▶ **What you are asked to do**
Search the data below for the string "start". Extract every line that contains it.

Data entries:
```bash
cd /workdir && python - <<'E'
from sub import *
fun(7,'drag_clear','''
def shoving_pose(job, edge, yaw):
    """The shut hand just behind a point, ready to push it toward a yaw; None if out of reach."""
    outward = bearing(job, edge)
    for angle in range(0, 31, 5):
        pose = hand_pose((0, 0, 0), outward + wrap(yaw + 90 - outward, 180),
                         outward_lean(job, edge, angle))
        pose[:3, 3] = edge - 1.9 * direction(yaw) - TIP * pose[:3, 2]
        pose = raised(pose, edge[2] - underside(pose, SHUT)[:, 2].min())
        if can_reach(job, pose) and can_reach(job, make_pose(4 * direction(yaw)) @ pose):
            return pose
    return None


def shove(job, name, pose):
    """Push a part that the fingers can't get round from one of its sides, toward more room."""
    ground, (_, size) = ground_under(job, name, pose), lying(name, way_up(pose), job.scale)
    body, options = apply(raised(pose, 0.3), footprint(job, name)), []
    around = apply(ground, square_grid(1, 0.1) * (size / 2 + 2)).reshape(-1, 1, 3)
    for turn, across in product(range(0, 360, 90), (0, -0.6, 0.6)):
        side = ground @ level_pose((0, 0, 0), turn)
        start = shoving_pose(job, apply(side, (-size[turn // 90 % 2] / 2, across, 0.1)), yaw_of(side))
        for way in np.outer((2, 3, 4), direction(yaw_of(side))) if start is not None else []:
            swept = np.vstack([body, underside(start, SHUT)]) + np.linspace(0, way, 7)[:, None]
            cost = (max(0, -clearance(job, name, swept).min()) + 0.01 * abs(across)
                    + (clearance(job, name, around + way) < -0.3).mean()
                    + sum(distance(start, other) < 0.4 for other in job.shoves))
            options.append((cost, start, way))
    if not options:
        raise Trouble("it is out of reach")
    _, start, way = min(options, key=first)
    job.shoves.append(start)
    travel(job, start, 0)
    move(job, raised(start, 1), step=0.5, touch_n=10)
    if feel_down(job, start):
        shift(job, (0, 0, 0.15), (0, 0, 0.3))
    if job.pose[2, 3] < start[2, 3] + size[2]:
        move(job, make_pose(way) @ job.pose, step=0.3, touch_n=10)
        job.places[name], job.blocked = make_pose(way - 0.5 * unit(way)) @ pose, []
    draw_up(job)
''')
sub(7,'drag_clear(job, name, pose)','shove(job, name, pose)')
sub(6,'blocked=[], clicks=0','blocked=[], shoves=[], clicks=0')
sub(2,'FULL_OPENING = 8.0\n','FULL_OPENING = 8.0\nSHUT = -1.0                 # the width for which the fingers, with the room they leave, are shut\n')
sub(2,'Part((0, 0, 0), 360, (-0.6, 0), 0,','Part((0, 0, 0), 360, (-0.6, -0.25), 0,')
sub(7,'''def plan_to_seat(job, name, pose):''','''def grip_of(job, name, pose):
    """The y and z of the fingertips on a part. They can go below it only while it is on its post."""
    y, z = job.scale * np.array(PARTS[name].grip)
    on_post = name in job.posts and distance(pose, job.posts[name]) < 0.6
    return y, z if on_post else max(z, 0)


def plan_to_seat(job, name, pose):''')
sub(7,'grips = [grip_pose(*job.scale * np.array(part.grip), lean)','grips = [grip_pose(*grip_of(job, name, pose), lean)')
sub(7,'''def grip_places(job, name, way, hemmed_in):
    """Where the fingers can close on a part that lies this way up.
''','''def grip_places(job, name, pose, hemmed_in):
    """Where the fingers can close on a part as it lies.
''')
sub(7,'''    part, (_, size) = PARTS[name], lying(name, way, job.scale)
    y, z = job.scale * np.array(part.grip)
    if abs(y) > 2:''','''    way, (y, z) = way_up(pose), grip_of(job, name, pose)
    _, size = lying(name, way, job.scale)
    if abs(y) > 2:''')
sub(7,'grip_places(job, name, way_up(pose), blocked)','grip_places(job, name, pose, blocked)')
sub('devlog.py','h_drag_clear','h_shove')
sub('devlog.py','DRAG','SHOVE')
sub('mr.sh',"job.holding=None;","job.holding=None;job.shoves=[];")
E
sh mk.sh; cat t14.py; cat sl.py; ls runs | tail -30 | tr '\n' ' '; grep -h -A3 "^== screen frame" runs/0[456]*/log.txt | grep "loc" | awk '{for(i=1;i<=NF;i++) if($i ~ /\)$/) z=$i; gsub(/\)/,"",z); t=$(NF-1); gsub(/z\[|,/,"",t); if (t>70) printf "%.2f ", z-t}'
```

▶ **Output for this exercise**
        start = shoving_pose(job, apply(side, (-size[turn // 90 % 2] / 2, across, 0.1)), yaw_of(side))
        for way in np.outer((2, 3, 4), direction(yaw_of(side))) if start is not None else []:
            swept = np.vstack([body, underside(start, SHUT)]) + np.linspace(0, way, 7)[:, None]
                    + sum(distance(start, other) < 0.4 for other in job.shoves))
            options.append((cost, start, way))
    _, start, way = min(options, key=first)
    job.shoves.append(start)
    travel(job, start, 0)
    move(job, raised(start, 1), step=0.5, touch_n=10)
    if feel_down(job, start):
    if job.pose[2, 3] < start[2, 3] + size[2]:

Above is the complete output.